= West Side of Stamford =

The West Side of Stamford is the area immediately west of Downtown Stamford, covering the area North of Interstate 95 between the Greenwich Town line and the Rippowam River. The Northern boundary is commonly taken as West Broad Street and Palmers Hill Road. Another version of the boundaries of the West Side has it located between Stillwater Avenue, Broad Street, West Main Street and West Avenue up to Exit 6 Interstate 95.
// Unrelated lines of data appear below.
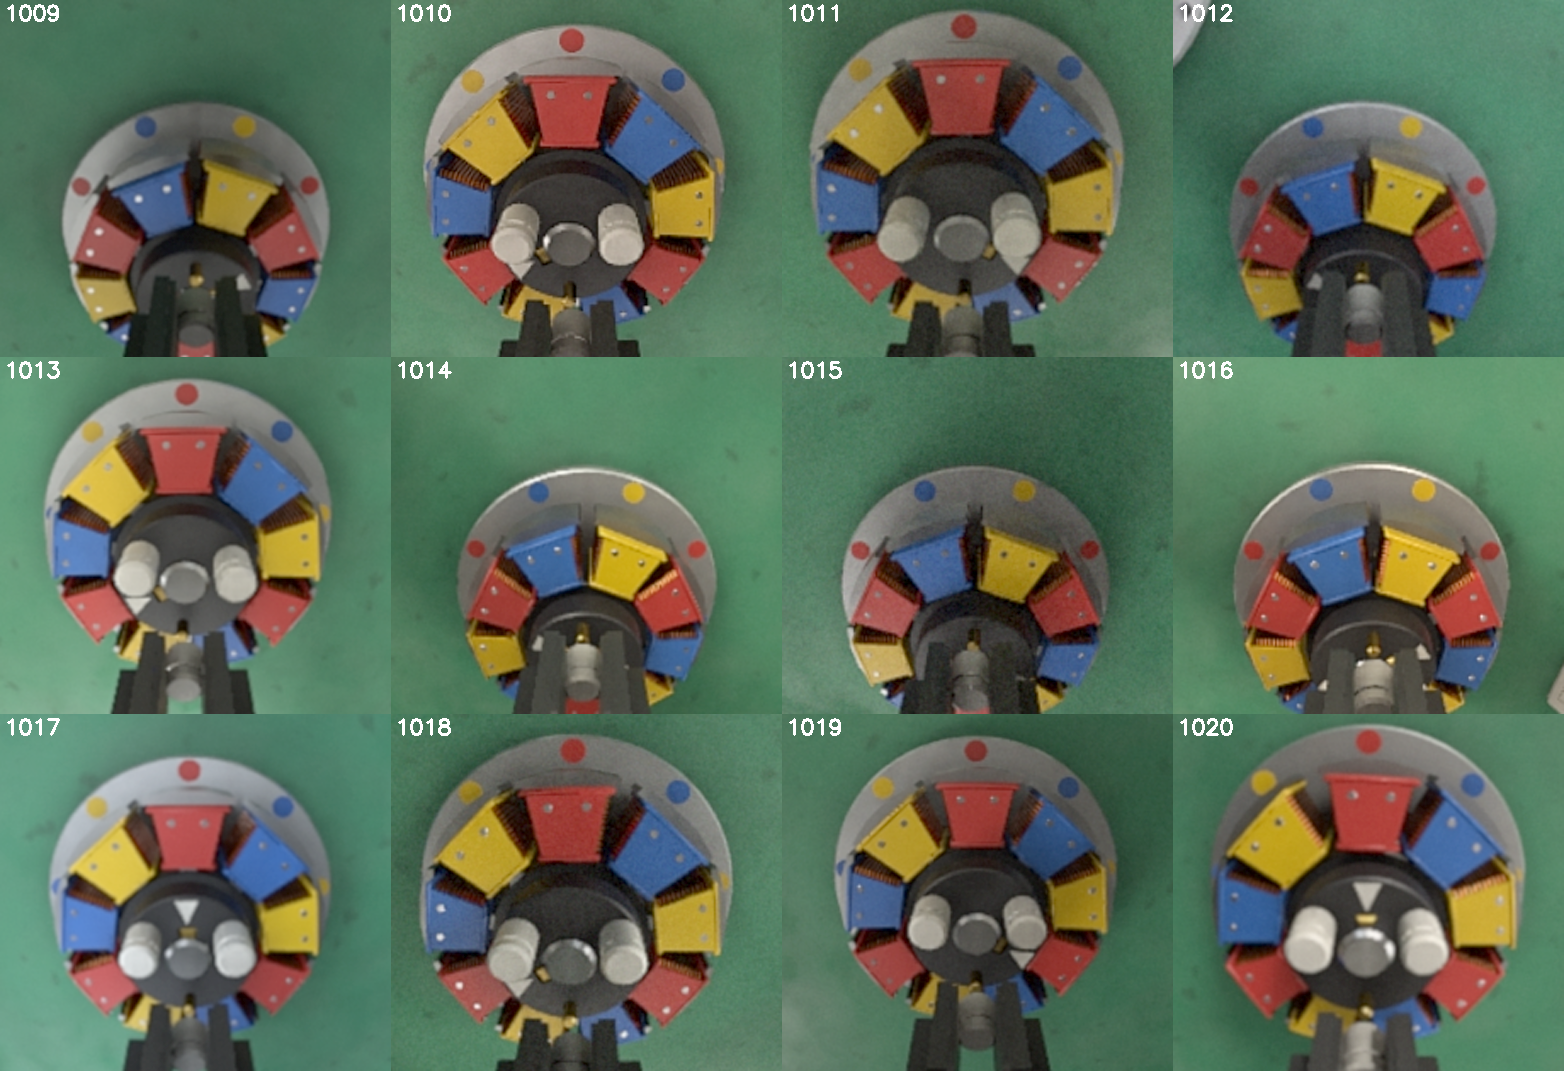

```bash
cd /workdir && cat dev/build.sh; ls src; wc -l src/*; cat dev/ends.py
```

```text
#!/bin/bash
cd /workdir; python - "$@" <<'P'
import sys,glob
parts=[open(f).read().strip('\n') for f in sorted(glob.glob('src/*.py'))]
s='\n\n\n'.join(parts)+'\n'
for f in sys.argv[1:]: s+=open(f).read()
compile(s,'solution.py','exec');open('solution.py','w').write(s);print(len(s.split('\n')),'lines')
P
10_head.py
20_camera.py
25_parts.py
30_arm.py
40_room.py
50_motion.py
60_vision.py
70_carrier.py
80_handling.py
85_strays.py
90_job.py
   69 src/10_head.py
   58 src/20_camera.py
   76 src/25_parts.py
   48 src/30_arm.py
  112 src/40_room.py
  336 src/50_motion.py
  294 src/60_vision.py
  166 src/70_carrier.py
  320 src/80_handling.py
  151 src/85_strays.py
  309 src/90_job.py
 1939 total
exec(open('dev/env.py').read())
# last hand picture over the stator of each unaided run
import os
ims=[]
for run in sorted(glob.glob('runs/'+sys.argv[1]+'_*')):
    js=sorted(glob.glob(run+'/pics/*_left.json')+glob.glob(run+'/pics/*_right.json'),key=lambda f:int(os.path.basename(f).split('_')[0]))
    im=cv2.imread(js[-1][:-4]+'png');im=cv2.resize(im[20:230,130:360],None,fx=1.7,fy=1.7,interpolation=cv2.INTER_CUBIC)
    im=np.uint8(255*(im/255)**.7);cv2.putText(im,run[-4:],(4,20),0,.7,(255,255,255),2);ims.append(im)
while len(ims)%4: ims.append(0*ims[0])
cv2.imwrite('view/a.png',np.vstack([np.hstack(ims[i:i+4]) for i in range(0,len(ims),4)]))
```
The West Side of Stamford, Connecticut, also known as Richmond Hill, is one of the oldest neighborhoods in the state of Connecticut. It is located north of the South End neighborhood, west of Downtown and east of Greenwich, Connecticut at Old Greenwich.

==Ethnic groups==

Many Italian-Americans in the neighborhood in the Twentieth century immigrated from Minturno, Italy and communities near it. The Minturnese Social Club, founded in 1939 and only made up of members whose families hailed from Minturno, had 120 members in 2007. A Minturnese tradition, the Festa de la Regna ("Festival of Wheat") celebration of harvest day and honoring the Madonna delle Grazie, is still honored with an annual procession. On July 8, 2007 the procession was held on Stephen Street after a Mass said in Italian at the Sacred Heart Church. The procession included women in traditional black and white dresses, a float with miniature palm trees, a stuffed rooster, sheaves of wheat and an Italian flag, a marching band, a woman in red, white and green traditional dress with a sheaf of wheat and men carrying a yellow throne with a portrait of the Madonna delle Grazie.

==Local institutions==
Stamford Hospital with a campus of more than 10 acre, is the largest institution in the neighborhood, the Yerwood Community Center is located in West Stamford, as is Lione Park, and the Westover Elementary School. The public E. Gaynor Brennan Golf Course is to the north

The New Covenant House soup kitchen, established in 1978, is in the neighborhood and is the only soup kitchen set up to help people in Greenwich, Stamford, New Canaan and Darien. Run by Catholic Charities of Fairfield County, the soup kitchen provides daily hot meals and extreme nourishment to the homeless.

Pellicci's Italian restaurant has been located at the same address on Stillwater Avenue since 1947. The family-owned restaurant is known for unpretentious, old-fashioned Italian cooking. Joe DiMaggio, Nancy Sinatra, Tony Bennett and Walter Cronkite have all dined there. The eatery sells more than 1,000 pounds of baked chicken a week.

==Fire Department==
The Stamford Fire Rescue Department's Fire Station # 3 serves the neighborhood.